I apologise again to the Committee. I was just quoting the element of Amendment 534 that talks about “procurement rules” as meaning
“the requirements related to procurement set out in this Act or issued under the authority of this Act, and the health procurement rules referred to in section 108.”
While I was very grateful to the Minister for her explanations to my question on the first group of amendments, I am afraid that I do not think she
answered the core question about the interface between this Bill and the provisions in Section 79 of the Health and Care Act.

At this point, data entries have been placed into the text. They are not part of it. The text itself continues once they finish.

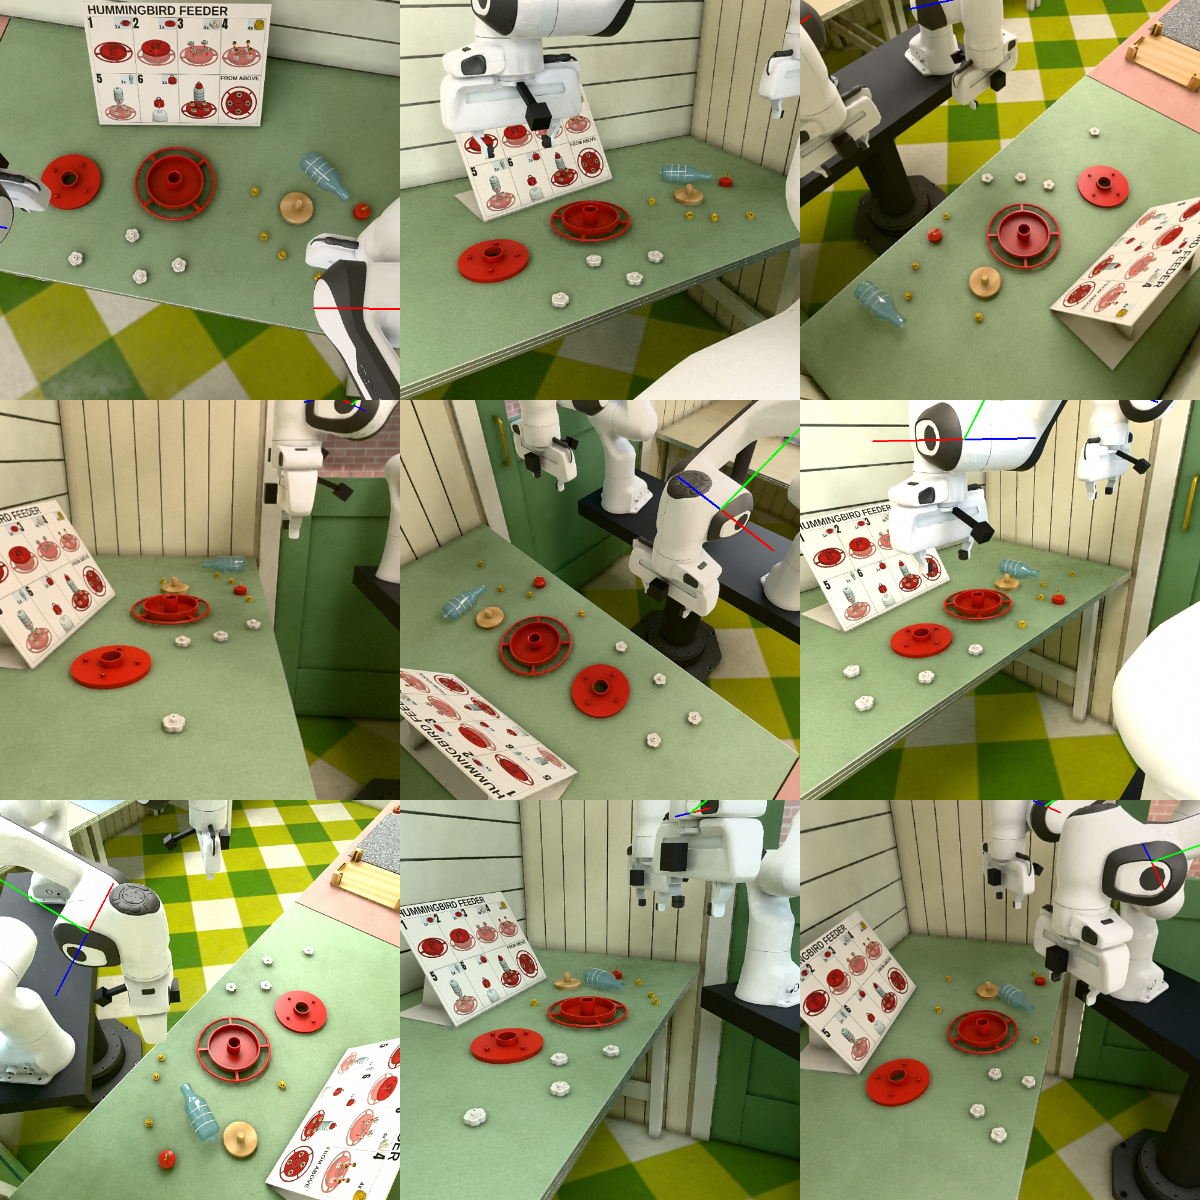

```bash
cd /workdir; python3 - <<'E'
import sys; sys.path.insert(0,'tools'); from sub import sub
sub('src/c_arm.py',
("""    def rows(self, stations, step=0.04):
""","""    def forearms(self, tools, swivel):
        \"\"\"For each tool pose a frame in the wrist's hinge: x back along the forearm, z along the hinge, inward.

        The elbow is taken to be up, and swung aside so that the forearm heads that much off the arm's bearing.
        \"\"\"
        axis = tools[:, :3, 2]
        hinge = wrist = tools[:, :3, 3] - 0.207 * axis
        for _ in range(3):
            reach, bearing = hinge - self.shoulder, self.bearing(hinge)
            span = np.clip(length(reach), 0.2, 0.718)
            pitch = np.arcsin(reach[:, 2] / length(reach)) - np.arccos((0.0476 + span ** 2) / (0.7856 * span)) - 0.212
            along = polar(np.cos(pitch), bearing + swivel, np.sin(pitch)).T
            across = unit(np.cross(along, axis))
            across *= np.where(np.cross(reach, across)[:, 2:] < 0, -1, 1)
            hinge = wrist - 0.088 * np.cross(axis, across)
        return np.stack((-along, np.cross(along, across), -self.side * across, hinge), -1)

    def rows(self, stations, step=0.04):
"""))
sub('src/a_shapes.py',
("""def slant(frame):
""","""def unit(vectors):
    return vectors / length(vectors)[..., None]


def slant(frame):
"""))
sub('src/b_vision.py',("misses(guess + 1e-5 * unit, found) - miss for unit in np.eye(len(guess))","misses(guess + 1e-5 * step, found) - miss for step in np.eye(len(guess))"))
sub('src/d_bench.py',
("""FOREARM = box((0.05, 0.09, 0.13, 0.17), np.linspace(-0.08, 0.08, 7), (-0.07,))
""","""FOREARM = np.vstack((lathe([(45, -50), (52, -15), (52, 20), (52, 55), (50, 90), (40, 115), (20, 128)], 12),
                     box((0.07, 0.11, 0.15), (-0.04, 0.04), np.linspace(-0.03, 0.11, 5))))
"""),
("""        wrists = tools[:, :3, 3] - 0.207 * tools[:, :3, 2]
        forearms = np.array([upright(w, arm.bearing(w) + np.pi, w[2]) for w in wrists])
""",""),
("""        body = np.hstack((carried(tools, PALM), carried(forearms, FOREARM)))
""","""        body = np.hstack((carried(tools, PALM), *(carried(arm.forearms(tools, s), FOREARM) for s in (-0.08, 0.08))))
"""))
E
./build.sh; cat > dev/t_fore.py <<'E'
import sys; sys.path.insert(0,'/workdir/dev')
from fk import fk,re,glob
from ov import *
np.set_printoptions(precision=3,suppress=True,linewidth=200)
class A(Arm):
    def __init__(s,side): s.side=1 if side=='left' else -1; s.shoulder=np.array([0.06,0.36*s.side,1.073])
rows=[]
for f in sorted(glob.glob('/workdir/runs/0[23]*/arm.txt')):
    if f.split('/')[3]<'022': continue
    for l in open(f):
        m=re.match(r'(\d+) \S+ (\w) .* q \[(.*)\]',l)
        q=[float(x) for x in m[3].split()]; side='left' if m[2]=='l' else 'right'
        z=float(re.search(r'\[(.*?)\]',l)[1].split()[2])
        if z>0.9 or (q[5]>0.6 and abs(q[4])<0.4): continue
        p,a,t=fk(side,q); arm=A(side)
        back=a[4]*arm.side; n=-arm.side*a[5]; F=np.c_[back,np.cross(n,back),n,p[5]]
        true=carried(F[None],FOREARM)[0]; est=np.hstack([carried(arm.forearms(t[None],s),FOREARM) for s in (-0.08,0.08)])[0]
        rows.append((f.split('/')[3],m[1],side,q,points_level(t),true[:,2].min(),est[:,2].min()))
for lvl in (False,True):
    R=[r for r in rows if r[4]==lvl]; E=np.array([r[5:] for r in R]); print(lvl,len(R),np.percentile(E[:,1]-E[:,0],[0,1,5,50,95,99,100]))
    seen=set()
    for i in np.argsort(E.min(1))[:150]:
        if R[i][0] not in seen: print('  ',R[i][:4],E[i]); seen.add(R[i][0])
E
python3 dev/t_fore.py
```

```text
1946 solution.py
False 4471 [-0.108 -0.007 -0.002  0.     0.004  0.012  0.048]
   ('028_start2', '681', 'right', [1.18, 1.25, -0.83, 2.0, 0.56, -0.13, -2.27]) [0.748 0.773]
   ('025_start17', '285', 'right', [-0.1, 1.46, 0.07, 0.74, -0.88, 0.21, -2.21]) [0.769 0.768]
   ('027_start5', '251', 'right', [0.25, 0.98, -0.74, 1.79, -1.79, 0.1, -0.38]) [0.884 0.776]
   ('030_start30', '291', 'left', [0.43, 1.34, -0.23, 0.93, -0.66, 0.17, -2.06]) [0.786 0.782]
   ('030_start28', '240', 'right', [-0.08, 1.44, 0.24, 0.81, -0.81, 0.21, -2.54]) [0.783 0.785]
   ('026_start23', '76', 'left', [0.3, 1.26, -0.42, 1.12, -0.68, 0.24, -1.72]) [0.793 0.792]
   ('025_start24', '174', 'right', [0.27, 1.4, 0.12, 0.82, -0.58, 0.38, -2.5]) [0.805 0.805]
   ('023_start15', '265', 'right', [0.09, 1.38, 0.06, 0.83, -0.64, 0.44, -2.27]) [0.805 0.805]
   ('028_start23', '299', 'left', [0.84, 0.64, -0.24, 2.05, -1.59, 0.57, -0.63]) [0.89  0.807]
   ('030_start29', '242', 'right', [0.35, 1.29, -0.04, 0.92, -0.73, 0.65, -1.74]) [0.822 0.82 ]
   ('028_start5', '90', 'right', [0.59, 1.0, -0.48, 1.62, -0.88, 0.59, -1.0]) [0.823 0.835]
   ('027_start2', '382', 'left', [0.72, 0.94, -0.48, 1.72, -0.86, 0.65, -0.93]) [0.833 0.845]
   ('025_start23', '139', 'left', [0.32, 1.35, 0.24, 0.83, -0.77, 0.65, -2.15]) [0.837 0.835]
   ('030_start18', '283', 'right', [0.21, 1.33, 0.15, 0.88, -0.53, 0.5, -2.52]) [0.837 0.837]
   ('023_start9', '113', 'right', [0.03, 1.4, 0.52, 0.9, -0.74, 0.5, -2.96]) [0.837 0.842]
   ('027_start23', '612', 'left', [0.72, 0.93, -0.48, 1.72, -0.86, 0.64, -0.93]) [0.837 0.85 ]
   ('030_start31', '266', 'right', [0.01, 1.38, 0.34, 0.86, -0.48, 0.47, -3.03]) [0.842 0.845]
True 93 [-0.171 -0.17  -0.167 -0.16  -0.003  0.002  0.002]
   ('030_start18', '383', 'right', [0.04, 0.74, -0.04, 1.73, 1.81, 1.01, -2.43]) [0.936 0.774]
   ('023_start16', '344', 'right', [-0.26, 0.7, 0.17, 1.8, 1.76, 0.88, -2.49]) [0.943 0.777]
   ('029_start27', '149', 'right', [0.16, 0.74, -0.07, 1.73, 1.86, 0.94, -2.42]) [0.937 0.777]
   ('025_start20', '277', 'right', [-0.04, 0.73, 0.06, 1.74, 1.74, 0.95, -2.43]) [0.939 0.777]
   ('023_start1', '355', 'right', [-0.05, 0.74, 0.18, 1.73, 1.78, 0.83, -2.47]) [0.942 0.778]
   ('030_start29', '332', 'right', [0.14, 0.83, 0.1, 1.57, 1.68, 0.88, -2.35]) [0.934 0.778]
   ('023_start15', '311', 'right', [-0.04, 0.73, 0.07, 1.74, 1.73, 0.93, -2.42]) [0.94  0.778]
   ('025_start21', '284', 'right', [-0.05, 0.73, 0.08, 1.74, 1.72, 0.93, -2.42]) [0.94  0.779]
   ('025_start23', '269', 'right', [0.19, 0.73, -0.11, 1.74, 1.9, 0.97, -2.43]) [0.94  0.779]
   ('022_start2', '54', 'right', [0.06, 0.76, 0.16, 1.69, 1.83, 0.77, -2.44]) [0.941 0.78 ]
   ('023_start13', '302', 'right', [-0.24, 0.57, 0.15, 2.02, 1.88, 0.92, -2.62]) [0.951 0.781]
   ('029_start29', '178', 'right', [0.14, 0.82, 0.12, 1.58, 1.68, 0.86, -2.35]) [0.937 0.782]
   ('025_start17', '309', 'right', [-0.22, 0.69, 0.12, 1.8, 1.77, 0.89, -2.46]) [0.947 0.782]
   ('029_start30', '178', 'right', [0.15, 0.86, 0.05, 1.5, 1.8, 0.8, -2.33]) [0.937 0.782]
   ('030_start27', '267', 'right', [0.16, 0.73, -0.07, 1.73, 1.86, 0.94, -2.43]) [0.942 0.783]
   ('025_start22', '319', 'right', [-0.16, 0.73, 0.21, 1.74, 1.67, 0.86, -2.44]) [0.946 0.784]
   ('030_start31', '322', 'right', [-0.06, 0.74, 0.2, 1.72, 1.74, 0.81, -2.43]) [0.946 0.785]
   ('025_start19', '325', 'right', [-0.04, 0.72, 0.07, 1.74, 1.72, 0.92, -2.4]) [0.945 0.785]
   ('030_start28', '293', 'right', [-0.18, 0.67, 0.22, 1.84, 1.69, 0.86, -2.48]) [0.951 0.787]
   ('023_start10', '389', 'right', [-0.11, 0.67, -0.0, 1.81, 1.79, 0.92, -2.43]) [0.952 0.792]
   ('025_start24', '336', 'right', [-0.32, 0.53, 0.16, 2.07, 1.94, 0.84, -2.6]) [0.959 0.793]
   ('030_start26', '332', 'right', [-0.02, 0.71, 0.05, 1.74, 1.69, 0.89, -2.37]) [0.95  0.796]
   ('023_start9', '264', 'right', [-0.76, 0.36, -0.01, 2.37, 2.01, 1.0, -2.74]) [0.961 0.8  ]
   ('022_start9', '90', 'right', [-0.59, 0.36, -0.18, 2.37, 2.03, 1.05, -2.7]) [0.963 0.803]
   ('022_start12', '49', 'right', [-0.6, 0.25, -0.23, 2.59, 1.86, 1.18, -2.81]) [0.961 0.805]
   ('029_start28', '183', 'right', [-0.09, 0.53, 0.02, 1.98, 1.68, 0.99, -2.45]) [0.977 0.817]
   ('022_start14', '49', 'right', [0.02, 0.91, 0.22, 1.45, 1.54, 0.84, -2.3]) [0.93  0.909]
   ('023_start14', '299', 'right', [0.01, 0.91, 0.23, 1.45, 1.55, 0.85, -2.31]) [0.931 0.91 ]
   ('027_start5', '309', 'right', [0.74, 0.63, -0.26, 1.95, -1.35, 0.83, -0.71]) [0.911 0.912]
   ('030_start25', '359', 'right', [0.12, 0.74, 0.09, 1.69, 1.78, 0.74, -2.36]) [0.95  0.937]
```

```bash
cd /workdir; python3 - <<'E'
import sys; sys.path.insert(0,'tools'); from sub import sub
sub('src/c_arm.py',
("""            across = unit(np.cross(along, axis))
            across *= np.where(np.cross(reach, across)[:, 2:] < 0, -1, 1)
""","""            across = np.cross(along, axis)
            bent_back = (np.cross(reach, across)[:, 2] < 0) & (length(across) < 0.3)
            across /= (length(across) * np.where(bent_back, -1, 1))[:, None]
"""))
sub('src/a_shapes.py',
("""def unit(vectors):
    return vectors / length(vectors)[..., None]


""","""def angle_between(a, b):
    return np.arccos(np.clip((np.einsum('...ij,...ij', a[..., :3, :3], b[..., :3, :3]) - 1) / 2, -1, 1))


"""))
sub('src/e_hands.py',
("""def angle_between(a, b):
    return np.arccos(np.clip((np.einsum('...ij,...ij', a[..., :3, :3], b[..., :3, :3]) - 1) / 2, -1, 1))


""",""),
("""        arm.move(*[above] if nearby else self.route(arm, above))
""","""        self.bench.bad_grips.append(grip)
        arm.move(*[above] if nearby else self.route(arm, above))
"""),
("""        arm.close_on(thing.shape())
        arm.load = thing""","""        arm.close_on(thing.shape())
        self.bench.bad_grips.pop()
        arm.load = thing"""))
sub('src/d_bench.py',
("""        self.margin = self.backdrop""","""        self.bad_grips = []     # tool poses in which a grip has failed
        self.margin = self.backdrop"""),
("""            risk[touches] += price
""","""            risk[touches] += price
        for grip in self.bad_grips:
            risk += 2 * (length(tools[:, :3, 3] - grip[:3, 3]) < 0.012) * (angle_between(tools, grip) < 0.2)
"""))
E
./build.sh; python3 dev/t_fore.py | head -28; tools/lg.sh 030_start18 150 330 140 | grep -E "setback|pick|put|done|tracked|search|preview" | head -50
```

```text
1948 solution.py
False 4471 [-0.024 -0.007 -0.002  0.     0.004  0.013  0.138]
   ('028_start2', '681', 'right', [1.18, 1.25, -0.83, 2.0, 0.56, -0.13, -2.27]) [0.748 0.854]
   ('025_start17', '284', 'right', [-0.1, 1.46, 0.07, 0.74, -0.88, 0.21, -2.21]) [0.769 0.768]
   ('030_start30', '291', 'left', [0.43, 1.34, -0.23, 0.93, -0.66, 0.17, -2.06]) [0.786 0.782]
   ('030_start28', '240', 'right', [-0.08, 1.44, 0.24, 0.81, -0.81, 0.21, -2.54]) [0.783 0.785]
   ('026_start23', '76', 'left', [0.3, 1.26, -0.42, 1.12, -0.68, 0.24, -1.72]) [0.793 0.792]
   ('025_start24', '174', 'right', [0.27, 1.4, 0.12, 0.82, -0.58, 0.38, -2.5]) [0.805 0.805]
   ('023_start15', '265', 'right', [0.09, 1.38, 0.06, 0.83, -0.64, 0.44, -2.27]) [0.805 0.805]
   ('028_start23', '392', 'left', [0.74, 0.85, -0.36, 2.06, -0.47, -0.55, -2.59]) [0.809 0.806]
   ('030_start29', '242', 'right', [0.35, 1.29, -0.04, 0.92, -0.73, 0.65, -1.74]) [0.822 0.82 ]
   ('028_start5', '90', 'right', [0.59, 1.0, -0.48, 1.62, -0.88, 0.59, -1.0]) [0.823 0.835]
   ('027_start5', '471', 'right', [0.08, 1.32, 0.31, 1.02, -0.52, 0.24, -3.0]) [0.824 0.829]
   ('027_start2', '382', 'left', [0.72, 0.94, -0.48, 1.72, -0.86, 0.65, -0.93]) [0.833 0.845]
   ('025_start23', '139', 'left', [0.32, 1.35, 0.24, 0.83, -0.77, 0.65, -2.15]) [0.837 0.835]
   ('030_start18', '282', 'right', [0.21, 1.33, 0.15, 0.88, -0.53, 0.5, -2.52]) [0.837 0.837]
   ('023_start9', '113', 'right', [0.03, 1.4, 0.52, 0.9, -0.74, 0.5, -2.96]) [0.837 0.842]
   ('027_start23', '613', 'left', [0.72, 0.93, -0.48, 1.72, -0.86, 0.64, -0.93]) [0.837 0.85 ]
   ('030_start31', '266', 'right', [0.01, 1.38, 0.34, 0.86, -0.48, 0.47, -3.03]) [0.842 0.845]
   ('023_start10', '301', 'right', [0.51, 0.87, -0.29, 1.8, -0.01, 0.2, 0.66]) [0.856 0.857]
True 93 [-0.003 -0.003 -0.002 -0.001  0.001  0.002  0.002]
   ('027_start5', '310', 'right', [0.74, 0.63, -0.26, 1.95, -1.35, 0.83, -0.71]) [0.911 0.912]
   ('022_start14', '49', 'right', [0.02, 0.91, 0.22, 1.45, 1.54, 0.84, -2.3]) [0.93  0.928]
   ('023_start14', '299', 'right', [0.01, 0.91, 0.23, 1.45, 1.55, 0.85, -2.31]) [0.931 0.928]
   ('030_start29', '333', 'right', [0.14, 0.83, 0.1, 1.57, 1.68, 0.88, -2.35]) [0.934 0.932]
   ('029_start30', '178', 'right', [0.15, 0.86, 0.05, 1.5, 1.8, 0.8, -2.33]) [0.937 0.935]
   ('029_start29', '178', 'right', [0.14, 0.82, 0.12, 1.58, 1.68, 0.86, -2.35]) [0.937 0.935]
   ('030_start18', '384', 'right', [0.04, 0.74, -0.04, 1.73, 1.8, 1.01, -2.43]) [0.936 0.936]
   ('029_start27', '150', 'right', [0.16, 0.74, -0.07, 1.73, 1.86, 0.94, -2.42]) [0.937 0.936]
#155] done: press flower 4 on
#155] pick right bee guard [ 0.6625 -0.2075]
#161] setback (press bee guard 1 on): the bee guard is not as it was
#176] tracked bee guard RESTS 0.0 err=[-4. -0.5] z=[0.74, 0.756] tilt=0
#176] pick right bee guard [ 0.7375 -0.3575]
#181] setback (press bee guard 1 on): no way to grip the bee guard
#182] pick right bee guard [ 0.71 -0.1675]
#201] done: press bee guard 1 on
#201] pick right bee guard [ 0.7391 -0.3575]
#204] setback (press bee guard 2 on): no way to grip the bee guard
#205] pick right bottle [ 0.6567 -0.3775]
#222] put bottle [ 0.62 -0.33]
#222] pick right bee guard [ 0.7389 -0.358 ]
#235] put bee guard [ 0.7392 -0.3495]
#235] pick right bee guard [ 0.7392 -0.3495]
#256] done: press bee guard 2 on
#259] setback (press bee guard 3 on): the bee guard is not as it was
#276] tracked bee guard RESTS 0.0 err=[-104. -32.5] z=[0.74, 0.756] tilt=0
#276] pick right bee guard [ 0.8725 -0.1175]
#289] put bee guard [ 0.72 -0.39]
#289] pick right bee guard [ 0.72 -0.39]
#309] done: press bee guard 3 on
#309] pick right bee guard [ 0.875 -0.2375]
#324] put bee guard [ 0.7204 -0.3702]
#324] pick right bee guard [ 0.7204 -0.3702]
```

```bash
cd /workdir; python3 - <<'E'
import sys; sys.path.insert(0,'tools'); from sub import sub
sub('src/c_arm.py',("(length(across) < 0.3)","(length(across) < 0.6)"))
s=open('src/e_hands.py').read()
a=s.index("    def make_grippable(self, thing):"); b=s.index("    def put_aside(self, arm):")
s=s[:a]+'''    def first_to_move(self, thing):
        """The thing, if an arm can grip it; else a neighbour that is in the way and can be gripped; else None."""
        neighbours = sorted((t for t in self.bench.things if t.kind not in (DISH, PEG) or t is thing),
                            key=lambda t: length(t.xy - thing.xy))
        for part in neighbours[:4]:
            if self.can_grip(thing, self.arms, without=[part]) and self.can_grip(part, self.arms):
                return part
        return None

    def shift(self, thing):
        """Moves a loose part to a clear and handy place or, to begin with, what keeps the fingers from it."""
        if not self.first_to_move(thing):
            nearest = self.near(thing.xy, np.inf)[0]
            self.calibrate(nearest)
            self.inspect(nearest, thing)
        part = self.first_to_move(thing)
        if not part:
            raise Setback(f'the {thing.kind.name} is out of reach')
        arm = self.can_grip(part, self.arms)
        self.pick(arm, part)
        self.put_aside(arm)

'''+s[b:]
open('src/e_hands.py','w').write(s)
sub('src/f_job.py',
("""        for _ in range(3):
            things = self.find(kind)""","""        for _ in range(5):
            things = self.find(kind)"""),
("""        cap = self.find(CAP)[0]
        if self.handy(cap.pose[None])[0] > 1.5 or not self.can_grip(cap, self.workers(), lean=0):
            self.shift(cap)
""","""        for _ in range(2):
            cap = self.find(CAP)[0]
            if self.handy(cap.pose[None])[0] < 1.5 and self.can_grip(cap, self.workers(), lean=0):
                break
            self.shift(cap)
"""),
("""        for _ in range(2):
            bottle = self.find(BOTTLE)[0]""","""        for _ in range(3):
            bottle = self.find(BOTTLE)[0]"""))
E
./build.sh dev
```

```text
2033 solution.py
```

I refer the Minister to his Amendment 528 to Clause 108 of this Bill which, because it was among the government amendments in the second group of amendments, was not moved or debated. It is important, however, because that amendment states
“If the procurement of goods or services by a relevant authority is regulated by health procurement rules, a Minister of the Crown may by regulations make provision for the purpose of disapplying any provision of this Act in relation to such procurement.”
I appreciate that that amendment makes an important link to the Health and Care Act, which both Ministers have pointed out to us that they are trying to do. However, it does not pick up the issues raised by a number of noble Lords, including me, about the problem that provisions in the Health and Care Act do not cover the entire NHS.
I am very grateful to the noble Baroness, Lady Noakes—and I look forward to hearing her introduction to her amendment—for picking up my concerns at the end of the first group. Her Amendment 534 would ensure a review by a Minister, including looking at the procurement provisions in the Health and Care Act. That would at least ensure that any emerging tensions and practical problems could be identified and published.
Having raised this, there are two fundamental questions that were not answered by the Minister’s letter, nor by the Minister earlier. First, why are the rules for NHS public spend—which, in 2018-19, was in excess of £70 billion—to be created by a statutory instrument without the same level of public scrutiny that this Bill is receiving and no guarantee of the same protections that this Bill is affording to public money being spent on public contracts? Secondly, I ask again exactly where is the interface between the Bill and the Act, given the gap in the Health and Care Act legislation that is covered by the Procurement Bill? I ask again whether it might be sensible to have a meeting for noble Lords interested in this particular and perhaps esoteric problem. It is vital that public procurement works across the board.